Jornalista condenado a indenizar Renan Calheiros
O jornalista Ricardo Noblat, de O Globo - e que mantem ativo e acreditado blog - deve pagar ao senador alagoano José Renan Vasconcelos Calheiros (PMDB) a quantia de R$ 50 mil, a título de reparação de danos morais, por tê-lo chamado, em notícias veiculadas em seu blog, de “mentiroso, patife, corrupto, pervertido”, entre outros xingamentos."
A decisão é da 3ª Turma do STJ.
Na ação, Renan Calheiros sustentou que sua honra foi abalada pelas publicações no blog do jornalista, nas quais se afirmou que ele mentiu em discurso feito no Senado, omitiu bens à Receita Federal, usou “laranja” para compra de veículos de comunicação, simulou tomada de empréstimos e beneficiou empresa de lobista.
Em sua contestação, o jornalista Noblat alegou a inexistência de qualquer ofensa ou inverdade nas matérias publicadas, uma vez que "os fatos narrados foram amplamente divulgados por toda a imprensa nacional, bem como investigados pela Polícia Federal".
A sentença entendeu que "não ficou demonstrada a intenção de ofender ou injuriar, nem mesmo evidenciado excesso culposo a partir da análise das publicações veiculadas no blog". No entendimento do juiz de primeiro grau, “não há que se falar em indenização por danos morais, pois o homem público está sujeito a críticas, porquanto inerentes ao sistema democrático, necessárias ao aperfeiçoamento das instituições”.
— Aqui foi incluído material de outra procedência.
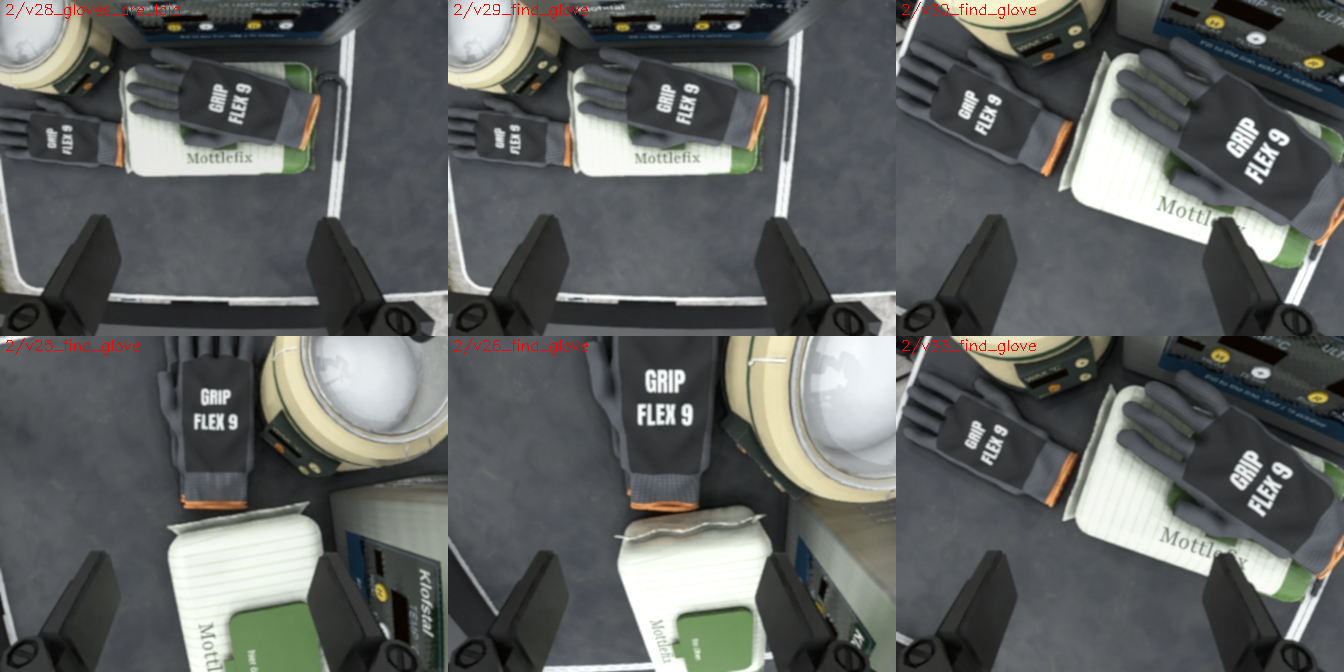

O TJ do Distrito Federal manteve a sentença, entendendo que “os conteúdos disponibilizados pelo jornalista em seu blog eram de conhecimento público e se basearam em diversos outros meios de comunicação que, em meados de 2007, deram ampla cobertura aos fatos”.
No STJ, a defesa de Calheiros afirmou que houve claro abuso do direito de informação e ofensa à sua honra no uso das expressões “patife, corrupto, pervertido, depravado, velhaco, pusilânime, covarde”, e também quando o jornalista afirmou que o senador teria “superado seus próprios recordes de canalhices”.

Argumentou, ainda, que a sua condição de homem público não justifica o uso de expressões altamente ofensivas.
Em seu voto, a relatora do caso, ministra Nancy Andrighi, afirmou que, em se tratando de questões políticas e de pessoa pública, como um senador da República, é natural que haja exposição à opinião e à crítica dos cidadãos e da imprensa. Entretanto, não se pode tolerar que essa crítica desvie para ofensas pessoais.
Ela ressaltou que, embora na maior parte das publicações o jornalista tenha sido diligente na divulgação das informações sobre as investigações em andamento, ao proferir xingamentos à pessoa do senador, o blog acabou ultrapassando a linha tênue existente entre a liberdade de expressão e a ofensa aos direitos da personalidade de outrem.
Ao reconhecer o dano moral causado ao senador, a ministra fixou a reparação em R$ 50 mil, corrigidos monetariamente a partir da data do julgamento na Terceira Turma e acrescidos de juros de mora de 1% ao mês, a contar do evento danoso.
A decisão foi unânime.
A advogada Martha Lúcia Oliveira Rios atua em nome do senador. (REsp nº 1328914 - com informações do STJ e da redação do Espaço Vital).